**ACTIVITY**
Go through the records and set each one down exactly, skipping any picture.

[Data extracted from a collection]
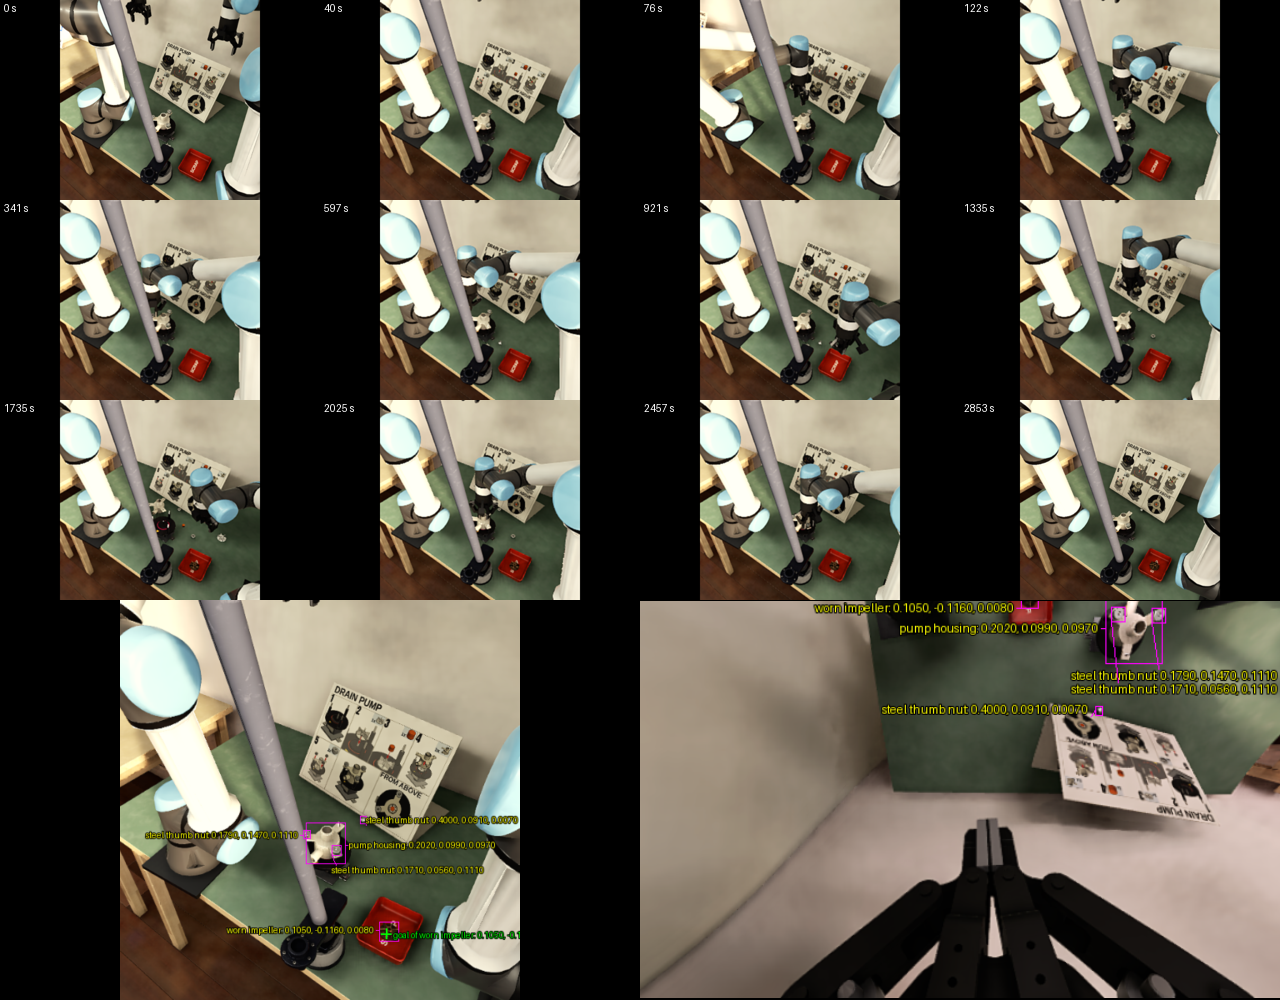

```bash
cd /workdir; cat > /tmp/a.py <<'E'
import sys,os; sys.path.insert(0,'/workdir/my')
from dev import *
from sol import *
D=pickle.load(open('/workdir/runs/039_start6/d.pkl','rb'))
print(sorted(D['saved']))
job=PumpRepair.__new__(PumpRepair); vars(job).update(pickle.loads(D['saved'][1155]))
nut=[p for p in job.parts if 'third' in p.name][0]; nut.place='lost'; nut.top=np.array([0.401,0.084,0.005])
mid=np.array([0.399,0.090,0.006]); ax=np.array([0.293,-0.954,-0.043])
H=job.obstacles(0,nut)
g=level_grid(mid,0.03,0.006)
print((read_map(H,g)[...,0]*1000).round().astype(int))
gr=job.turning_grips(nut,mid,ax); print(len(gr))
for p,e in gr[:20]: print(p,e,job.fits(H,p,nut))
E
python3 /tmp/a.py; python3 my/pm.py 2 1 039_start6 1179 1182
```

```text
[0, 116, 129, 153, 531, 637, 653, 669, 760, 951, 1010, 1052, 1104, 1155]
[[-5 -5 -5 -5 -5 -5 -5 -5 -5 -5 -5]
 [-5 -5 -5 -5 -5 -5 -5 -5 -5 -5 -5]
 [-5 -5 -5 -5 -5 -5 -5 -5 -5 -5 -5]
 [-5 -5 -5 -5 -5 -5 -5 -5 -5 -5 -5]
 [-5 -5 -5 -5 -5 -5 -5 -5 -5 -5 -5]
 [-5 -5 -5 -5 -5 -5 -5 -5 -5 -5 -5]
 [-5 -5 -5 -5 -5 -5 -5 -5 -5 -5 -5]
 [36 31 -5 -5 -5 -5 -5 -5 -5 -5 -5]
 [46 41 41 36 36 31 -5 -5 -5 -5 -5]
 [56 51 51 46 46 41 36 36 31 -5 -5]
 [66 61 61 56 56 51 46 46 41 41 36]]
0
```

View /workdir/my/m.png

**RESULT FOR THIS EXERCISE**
```bash
cd /workdir; cat > /tmp/a.py <<'E'
import sys,os; sys.path.insert(0,'/workdir/my')
from dev import *
from sol import *
D=pickle.load(open('/workdir/runs/039_start6/d.pkl','rb'))
print(sorted(D['saved']))
job=PumpRepair.__new__(PumpRepair); vars(job).update(pickle.loads(D['saved'][1155]))
nut=[p for p in job.parts if 'third' in p.name][0]; nut.place='lost'; nut.top=np.array([0.401,0.084,0.005])
mid=np.array([0.399,0.090,0.006]); ax=np.array([0.293,-0.954,-0.043])
H=job.obstacles(0,nut)
g=level_grid(mid,0.03,0.006)
print((read_map(H,g)[...,0]*1000).round().astype(int))
gr=job.turning_grips(nut,mid,ax); print(len(gr))
for p,e in gr[:20]: print(p,e,job.fits(H,p,nut))
E
python3 /tmp/a.py; python3 my/pm.py 2 1 039_start6 1179 1182
```

```text
[0, 116, 129, 153, 531, 637, 653, 669, 760, 951, 1010, 1052, 1104, 1155]
[[-5 -5 -5 -5 -5 -5 -5 -5 -5 -5 -5]
 [-5 -5 -5 -5 -5 -5 -5 -5 -5 -5 -5]
 [-5 -5 -5 -5 -5 -5 -5 -5 -5 -5 -5]
 [-5 -5 -5 -5 -5 -5 -5 -5 -5 -5 -5]
 [-5 -5 -5 -5 -5 -5 -5 -5 -5 -5 -5]
 [-5 -5 -5 -5 -5 -5 -5 -5 -5 -5 -5]
 [-5 -5 -5 -5 -5 -5 -5 -5 -5 -5 -5]
 [36 31 -5 -5 -5 -5 -5 -5 -5 -5 -5]
 [46 41 41 36 36 31 -5 -5 -5 -5 -5]
 [56 51 51 46 46 41 36 36 31 -5 -5]
 [66 61 61 56 56 51 46 46 41 41 36]]
0
```

View /workdir/my/m.png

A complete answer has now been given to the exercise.